這日休沐,朝堂上與她針鋒相對的郗符突然下帖子,邀她去東正寺吃齋。
這個節骨眼上,傳信的又不是海東青。謝瀾安看著請帖,在那張措辭簡練的紙箋上彈了兩彈,思索片刻,決定赴約。
她換上一件淺色輕容襦裾常服,帶上了賀寶姿。
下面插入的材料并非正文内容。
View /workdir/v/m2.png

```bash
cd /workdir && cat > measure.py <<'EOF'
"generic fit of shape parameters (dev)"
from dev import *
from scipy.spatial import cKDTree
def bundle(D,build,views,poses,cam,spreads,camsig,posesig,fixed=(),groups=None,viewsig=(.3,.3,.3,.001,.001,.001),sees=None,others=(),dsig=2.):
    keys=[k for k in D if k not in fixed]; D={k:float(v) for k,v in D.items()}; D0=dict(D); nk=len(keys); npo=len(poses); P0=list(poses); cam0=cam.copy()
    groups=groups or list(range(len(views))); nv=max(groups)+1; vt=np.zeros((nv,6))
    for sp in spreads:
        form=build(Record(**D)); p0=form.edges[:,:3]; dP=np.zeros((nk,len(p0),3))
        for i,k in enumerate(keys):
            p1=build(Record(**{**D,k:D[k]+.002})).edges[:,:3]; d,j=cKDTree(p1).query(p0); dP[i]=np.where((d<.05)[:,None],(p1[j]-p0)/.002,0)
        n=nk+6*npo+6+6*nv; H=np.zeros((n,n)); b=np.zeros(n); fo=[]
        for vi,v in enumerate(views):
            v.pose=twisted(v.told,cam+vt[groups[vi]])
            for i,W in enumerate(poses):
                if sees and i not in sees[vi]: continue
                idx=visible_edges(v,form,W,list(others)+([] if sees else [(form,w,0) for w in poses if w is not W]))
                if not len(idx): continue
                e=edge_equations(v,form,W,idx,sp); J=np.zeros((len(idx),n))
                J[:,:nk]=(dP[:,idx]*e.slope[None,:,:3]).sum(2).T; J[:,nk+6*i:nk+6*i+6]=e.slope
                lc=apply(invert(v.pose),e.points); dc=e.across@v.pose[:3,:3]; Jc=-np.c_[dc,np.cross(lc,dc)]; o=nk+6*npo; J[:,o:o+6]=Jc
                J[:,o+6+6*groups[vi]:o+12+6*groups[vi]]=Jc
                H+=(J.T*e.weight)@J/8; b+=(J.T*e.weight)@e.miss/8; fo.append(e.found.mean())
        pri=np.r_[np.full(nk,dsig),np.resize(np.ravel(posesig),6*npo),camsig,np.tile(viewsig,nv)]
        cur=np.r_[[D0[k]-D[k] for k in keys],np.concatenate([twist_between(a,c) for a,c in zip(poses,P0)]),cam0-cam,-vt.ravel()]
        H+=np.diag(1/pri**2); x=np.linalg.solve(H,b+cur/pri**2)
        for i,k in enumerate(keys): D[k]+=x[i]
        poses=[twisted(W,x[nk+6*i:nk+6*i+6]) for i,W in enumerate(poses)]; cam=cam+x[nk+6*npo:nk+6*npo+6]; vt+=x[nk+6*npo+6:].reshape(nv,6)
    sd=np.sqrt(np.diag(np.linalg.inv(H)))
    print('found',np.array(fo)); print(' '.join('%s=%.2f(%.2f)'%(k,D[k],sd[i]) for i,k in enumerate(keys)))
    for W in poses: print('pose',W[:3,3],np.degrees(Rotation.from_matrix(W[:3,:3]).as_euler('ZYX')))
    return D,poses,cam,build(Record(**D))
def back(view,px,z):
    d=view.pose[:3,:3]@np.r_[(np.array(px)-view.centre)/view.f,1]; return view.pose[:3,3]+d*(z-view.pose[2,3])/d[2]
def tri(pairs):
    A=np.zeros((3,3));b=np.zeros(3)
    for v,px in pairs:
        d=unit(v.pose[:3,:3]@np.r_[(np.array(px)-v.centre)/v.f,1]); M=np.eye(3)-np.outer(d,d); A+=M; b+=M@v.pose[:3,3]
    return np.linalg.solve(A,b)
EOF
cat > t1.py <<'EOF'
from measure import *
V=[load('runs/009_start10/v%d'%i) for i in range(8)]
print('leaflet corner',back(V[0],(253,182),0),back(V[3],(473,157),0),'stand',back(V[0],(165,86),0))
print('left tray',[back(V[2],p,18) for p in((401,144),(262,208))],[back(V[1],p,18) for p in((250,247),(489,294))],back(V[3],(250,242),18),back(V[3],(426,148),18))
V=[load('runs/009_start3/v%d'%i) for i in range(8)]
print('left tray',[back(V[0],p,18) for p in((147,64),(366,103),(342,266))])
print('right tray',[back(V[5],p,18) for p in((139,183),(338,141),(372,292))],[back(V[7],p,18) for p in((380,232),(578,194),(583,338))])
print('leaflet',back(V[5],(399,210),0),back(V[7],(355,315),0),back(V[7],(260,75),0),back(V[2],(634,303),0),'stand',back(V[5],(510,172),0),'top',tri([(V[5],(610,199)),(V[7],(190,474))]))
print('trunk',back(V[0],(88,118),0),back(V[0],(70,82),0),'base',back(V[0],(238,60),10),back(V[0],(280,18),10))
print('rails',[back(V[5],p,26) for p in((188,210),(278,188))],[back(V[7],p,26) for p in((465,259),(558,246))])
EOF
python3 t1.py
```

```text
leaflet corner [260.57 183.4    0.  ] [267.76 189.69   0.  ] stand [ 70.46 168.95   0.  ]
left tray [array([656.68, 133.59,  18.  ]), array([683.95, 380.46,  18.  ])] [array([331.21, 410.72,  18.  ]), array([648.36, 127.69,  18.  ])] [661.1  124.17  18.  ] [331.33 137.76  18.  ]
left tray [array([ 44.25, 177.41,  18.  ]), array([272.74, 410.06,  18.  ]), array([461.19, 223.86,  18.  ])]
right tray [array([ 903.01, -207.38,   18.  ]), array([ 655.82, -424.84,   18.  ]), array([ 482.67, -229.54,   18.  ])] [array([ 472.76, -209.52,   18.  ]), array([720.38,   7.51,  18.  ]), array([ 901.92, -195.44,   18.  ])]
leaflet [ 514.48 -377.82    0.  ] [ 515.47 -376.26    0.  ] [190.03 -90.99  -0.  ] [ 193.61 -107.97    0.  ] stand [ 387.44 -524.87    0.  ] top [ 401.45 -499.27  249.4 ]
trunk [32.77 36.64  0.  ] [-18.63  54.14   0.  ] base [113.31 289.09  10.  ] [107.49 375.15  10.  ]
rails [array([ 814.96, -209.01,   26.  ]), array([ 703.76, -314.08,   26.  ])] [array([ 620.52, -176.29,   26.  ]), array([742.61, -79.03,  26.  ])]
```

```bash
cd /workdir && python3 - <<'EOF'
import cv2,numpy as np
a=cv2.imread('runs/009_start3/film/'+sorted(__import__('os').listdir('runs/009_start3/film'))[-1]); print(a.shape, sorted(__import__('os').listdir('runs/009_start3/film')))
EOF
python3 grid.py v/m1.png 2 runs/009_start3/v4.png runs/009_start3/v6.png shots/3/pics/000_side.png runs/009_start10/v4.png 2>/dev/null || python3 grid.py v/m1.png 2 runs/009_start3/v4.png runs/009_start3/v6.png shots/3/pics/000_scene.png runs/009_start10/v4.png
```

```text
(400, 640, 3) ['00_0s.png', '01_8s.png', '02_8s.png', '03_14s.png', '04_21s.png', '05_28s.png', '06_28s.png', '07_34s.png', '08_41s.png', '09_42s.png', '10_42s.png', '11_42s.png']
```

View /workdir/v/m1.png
路過中庭時,一棵古槐後傳來琅琅的讀書聲。
學問長進了多少難說,單說咬字句讀,倒比那日流暢了不少。
謝瀾安搭眼往那邊瞥去,讀書的人被樹幹擋著,沒瞧見,卻是上房的婢子們五成群悄悄聚來,有的躲在廊角處,有的守在花壇邊,相同的是都伸長了耳朵脖子,偷聽偷看。
若能瞥見那嗓音清潤的小郎君白如雪的面容一角,這些歲在妙齡的小姑娘便紅著臉,激動地捅咕一下身邊的同伴。
賀寶姿失笑。
她與謝娘子相處了一段時日,知她不是古板嚴肅的性情,說:“還未到盛夏,娘子院裡便招蜂引蝶了。”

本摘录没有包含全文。